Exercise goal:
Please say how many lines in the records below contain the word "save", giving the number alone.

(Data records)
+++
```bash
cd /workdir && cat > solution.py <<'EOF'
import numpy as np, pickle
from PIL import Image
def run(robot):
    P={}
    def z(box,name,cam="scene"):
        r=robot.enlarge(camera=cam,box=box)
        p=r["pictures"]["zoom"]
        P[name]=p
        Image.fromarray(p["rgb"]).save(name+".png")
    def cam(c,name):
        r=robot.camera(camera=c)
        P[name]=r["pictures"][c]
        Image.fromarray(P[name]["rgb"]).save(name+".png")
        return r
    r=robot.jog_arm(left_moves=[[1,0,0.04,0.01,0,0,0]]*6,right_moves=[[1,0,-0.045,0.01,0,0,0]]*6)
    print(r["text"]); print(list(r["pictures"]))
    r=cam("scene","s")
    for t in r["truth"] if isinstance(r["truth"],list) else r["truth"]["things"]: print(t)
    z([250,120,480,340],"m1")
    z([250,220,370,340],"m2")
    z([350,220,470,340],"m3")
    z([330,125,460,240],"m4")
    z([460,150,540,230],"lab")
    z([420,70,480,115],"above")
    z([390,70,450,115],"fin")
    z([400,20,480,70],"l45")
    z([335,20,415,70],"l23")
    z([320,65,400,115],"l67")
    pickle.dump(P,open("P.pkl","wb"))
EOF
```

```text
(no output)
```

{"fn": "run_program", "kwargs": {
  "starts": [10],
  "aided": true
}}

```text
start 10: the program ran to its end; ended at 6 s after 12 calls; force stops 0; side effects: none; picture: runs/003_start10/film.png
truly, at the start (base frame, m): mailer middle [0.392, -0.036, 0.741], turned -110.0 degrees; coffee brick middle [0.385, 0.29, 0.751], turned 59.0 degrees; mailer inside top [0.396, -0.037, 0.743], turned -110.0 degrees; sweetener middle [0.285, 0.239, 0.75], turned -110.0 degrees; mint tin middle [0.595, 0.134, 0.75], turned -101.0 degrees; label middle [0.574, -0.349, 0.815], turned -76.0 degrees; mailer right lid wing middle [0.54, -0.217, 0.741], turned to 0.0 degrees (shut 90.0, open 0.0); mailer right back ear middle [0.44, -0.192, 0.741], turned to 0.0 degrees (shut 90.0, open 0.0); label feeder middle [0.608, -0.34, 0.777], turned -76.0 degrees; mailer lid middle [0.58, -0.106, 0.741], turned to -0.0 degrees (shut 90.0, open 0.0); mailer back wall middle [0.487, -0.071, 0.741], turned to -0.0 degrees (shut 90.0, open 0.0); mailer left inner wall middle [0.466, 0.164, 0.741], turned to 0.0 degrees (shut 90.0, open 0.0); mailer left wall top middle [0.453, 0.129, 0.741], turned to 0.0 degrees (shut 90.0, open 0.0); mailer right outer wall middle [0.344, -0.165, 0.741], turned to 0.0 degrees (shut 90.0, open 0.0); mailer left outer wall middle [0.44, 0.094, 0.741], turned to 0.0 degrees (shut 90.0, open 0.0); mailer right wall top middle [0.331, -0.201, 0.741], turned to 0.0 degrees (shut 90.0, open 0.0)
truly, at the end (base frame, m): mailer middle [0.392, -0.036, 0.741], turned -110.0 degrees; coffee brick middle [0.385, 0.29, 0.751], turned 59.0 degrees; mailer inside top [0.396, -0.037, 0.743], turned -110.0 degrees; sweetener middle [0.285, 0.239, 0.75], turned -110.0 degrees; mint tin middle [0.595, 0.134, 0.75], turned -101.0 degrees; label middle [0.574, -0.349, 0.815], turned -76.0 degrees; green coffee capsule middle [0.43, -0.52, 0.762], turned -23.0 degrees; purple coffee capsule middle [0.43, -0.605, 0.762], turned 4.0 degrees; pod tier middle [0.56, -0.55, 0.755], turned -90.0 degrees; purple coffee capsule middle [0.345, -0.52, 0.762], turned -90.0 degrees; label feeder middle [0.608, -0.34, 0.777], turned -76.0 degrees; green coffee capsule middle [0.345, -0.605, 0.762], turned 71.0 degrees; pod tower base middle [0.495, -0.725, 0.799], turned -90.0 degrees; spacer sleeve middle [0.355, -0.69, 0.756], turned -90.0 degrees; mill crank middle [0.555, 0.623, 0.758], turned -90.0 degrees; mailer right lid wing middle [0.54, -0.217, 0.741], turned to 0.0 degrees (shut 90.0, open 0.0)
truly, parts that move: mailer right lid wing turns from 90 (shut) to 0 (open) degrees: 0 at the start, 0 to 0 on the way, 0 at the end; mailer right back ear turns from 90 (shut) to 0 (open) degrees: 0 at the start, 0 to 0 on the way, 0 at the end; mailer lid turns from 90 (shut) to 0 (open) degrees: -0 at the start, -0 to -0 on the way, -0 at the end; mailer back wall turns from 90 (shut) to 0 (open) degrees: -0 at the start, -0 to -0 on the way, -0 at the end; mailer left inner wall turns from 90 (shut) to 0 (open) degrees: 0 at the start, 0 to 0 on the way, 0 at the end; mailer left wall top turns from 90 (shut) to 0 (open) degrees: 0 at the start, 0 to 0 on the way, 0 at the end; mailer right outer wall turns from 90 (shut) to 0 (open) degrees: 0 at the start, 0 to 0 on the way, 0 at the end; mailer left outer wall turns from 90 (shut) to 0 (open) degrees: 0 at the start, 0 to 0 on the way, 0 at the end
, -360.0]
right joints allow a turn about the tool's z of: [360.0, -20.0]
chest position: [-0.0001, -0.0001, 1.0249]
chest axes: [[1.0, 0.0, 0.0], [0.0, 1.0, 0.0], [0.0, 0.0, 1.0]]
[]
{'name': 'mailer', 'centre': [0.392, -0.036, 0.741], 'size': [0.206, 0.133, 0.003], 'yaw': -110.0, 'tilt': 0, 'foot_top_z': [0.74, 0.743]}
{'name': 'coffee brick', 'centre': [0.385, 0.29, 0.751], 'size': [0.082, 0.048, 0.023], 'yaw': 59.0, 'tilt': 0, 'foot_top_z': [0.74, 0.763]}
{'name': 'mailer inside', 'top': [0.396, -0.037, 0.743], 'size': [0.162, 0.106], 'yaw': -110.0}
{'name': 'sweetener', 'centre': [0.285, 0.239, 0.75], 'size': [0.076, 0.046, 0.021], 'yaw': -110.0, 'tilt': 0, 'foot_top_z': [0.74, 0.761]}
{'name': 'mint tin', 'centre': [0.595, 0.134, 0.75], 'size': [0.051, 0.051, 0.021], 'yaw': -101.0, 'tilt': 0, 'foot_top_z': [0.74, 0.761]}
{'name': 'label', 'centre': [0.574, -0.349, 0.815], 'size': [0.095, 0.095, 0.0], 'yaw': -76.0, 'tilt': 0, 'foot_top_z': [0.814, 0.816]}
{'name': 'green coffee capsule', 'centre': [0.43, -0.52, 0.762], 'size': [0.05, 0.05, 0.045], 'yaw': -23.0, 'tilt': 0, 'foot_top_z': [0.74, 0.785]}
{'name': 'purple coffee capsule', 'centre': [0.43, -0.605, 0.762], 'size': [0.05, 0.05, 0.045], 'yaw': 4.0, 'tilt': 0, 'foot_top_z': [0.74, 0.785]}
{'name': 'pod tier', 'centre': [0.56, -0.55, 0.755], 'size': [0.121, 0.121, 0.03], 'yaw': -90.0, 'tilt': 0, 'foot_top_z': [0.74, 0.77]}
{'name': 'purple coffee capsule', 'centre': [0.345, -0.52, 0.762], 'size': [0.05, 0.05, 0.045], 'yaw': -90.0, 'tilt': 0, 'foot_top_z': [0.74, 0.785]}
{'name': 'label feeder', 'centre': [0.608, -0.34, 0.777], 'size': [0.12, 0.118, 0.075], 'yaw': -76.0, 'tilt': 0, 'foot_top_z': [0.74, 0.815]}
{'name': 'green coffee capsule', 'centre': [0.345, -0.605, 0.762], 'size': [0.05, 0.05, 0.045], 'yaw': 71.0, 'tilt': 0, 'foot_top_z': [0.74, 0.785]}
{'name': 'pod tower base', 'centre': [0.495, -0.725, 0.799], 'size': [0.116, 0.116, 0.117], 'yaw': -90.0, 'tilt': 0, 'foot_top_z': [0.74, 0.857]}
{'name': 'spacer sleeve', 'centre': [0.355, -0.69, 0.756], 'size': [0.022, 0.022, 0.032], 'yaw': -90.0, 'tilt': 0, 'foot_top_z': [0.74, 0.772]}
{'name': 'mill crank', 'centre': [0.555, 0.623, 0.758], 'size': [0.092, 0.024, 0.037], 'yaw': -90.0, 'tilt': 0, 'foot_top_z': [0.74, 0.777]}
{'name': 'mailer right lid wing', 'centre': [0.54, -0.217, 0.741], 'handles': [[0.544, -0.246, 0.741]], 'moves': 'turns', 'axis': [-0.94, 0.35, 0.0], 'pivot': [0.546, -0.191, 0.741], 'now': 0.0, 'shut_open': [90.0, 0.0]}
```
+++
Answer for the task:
2